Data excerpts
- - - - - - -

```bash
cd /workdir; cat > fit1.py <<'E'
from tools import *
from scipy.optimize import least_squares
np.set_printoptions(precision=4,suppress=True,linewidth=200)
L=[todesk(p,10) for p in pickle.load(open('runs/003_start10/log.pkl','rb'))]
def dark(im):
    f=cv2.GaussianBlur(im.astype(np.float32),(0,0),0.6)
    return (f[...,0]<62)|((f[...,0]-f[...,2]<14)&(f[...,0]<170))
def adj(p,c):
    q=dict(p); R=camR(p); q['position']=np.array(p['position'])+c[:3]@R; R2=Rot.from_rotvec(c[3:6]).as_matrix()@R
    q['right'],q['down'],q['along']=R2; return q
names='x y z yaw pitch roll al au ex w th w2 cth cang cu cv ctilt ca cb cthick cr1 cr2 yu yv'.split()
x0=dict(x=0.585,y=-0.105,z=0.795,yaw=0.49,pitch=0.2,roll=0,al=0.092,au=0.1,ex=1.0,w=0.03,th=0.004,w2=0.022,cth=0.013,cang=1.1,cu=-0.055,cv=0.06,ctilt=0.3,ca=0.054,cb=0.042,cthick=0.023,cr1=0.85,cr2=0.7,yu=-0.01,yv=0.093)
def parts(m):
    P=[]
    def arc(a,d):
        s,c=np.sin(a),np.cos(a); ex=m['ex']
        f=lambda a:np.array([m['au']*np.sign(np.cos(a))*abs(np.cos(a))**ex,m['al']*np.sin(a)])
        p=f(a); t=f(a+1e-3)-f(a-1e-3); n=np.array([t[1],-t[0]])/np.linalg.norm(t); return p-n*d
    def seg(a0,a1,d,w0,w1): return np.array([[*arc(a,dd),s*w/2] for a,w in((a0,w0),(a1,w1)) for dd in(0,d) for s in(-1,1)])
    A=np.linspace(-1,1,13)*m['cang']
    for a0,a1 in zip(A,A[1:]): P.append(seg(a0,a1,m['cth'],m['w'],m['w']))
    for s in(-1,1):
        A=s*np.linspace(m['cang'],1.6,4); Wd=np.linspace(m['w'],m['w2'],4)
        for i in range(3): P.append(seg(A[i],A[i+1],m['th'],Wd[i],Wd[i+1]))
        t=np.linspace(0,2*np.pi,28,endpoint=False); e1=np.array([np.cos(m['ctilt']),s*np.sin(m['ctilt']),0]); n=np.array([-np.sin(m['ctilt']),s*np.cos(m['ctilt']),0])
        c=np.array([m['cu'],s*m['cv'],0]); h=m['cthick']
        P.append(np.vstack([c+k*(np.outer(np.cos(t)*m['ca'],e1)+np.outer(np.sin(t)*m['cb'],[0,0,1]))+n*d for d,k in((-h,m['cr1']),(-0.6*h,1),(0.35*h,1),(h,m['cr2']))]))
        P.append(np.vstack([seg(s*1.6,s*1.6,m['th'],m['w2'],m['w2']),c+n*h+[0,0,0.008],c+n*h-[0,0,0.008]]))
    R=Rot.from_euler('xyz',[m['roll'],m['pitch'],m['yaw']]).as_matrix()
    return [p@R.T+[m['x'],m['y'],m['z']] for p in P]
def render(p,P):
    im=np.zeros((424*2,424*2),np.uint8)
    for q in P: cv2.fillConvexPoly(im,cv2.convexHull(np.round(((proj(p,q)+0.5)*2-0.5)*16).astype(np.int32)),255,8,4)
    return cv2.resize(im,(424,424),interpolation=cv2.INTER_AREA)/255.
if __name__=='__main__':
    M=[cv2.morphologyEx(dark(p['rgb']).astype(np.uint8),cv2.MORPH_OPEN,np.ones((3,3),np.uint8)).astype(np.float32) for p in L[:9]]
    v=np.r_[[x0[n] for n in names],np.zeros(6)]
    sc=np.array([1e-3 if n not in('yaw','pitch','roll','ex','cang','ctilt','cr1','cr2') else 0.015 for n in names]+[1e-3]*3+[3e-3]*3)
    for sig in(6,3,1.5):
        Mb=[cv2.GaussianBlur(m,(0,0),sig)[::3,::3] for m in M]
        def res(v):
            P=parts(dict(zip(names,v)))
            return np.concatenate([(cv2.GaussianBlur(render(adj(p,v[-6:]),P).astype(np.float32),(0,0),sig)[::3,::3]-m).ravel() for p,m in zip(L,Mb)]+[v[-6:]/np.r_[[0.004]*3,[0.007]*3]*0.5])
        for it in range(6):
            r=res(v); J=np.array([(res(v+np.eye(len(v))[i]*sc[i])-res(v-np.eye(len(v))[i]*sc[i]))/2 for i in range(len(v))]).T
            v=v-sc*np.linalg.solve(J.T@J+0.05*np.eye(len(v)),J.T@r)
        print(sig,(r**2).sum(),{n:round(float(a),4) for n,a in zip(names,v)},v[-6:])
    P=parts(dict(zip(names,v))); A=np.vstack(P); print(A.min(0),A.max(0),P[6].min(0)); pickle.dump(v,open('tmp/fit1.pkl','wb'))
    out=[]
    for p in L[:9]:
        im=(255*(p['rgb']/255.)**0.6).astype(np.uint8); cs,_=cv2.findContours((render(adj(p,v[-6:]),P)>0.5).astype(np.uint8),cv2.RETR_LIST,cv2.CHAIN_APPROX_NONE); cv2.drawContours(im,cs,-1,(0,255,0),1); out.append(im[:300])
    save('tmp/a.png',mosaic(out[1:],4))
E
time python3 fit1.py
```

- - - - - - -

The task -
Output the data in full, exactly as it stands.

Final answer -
```bash
cd /workdir; cat > fit1.py <<'E'
from tools import *
from scipy.optimize import least_squares
np.set_printoptions(precision=4,suppress=True,linewidth=200)
L=[todesk(p,10) for p in pickle.load(open('runs/003_start10/log.pkl','rb'))]
def dark(im):
    f=cv2.GaussianBlur(im.astype(np.float32),(0,0),0.6)
    return (f[...,0]<62)|((f[...,0]-f[...,2]<14)&(f[...,0]<170))
def adj(p,c):
    q=dict(p); R=camR(p); q['position']=np.array(p['position'])+c[:3]@R; R2=Rot.from_rotvec(c[3:6]).as_matrix()@R
    q['right'],q['down'],q['along']=R2; return q
names='x y z yaw pitch roll al au ex w th w2 cth cang cu cv ctilt ca cb cthick cr1 cr2 yu yv'.split()
x0=dict(x=0.585,y=-0.105,z=0.795,yaw=0.49,pitch=0.2,roll=0,al=0.092,au=0.1,ex=1.0,w=0.03,th=0.004,w2=0.022,cth=0.013,cang=1.1,cu=-0.055,cv=0.06,ctilt=0.3,ca=0.054,cb=0.042,cthick=0.023,cr1=0.85,cr2=0.7,yu=-0.01,yv=0.093)
def parts(m):
    P=[]
    def arc(a,d):
        s,c=np.sin(a),np.cos(a); ex=m['ex']
        f=lambda a:np.array([m['au']*np.sign(np.cos(a))*abs(np.cos(a))**ex,m['al']*np.sin(a)])
        p=f(a); t=f(a+1e-3)-f(a-1e-3); n=np.array([t[1],-t[0]])/np.linalg.norm(t); return p-n*d
    def seg(a0,a1,d,w0,w1): return np.array([[*arc(a,dd),s*w/2] for a,w in((a0,w0),(a1,w1)) for dd in(0,d) for s in(-1,1)])
    A=np.linspace(-1,1,13)*m['cang']
    for a0,a1 in zip(A,A[1:]): P.append(seg(a0,a1,m['cth'],m['w'],m['w']))
    for s in(-1,1):
        A=s*np.linspace(m['cang'],1.6,4); Wd=np.linspace(m['w'],m['w2'],4)
        for i in range(3): P.append(seg(A[i],A[i+1],m['th'],Wd[i],Wd[i+1]))
        t=np.linspace(0,2*np.pi,28,endpoint=False); e1=np.array([np.cos(m['ctilt']),s*np.sin(m['ctilt']),0]); n=np.array([-np.sin(m['ctilt']),s*np.cos(m['ctilt']),0])
        c=np.array([m['cu'],s*m['cv'],0]); h=m['cthick']
        P.append(np.vstack([c+k*(np.outer(np.cos(t)*m['ca'],e1)+np.outer(np.sin(t)*m['cb'],[0,0,1]))+n*d for d,k in((-h,m['cr1']),(-0.6*h,1),(0.35*h,1),(h,m['cr2']))]))
        P.append(np.vstack([seg(s*1.6,s*1.6,m['th'],m['w2'],m['w2']),c+n*h+[0,0,0.008],c+n*h-[0,0,0.008]]))
    R=Rot.from_euler('xyz',[m['roll'],m['pitch'],m['yaw']]).as_matrix()
    return [p@R.T+[m['x'],m['y'],m['z']] for p in P]
def render(p,P):
    im=np.zeros((424*2,424*2),np.uint8)
    for q in P: cv2.fillConvexPoly(im,cv2.convexHull(np.round(((proj(p,q)+0.5)*2-0.5)*16).astype(np.int32)),255,8,4)
    return cv2.resize(im,(424,424),interpolation=cv2.INTER_AREA)/255.
if __name__=='__main__':
    M=[cv2.morphologyEx(dark(p['rgb']).astype(np.uint8),cv2.MORPH_OPEN,np.ones((3,3),np.uint8)).astype(np.float32) for p in L[:9]]
    v=np.r_[[x0[n] for n in names],np.zeros(6)]
    sc=np.array([1e-3 if n not in('yaw','pitch','roll','ex','cang','ctilt','cr1','cr2') else 0.015 for n in names]+[1e-3]*3+[3e-3]*3)
    for sig in(6,3,1.5):
        Mb=[cv2.GaussianBlur(m,(0,0),sig)[::3,::3] for m in M]
        def res(v):
            P=parts(dict(zip(names,v)))
            return np.concatenate([(cv2.GaussianBlur(render(adj(p,v[-6:]),P).astype(np.float32),(0,0),sig)[::3,::3]-m).ravel() for p,m in zip(L,Mb)]+[v[-6:]/np.r_[[0.004]*3,[0.007]*3]*0.5])
        for it in range(6):
            r=res(v); J=np.array([(res(v+np.eye(len(v))[i]*sc[i])-res(v-np.eye(len(v))[i]*sc[i]))/2 for i in range(len(v))]).T
            v=v-sc*np.linalg.solve(J.T@J+0.05*np.eye(len(v)),J.T@r)
        print(sig,(r**2).sum(),{n:round(float(a),4) for n,a in zip(names,v)},v[-6:])
    P=parts(dict(zip(names,v))); A=np.vstack(P); print(A.min(0),A.max(0),P[6].min(0)); pickle.dump(v,open('tmp/fit1.pkl','wb'))
    out=[]
    for p in L[:9]:
        im=(255*(p['rgb']/255.)**0.6).astype(np.uint8); cs,_=cv2.findContours((render(adj(p,v[-6:]),P)>0.5).astype(np.uint8),cv2.RETR_LIST,cv2.CHAIN_APPROX_NONE); cv2.drawContours(im,cs,-1,(0,255,0),1); out.append(im[:300])
    save('tmp/a.png',mosaic(out[1:],4))
E
time python3 fit1.py
```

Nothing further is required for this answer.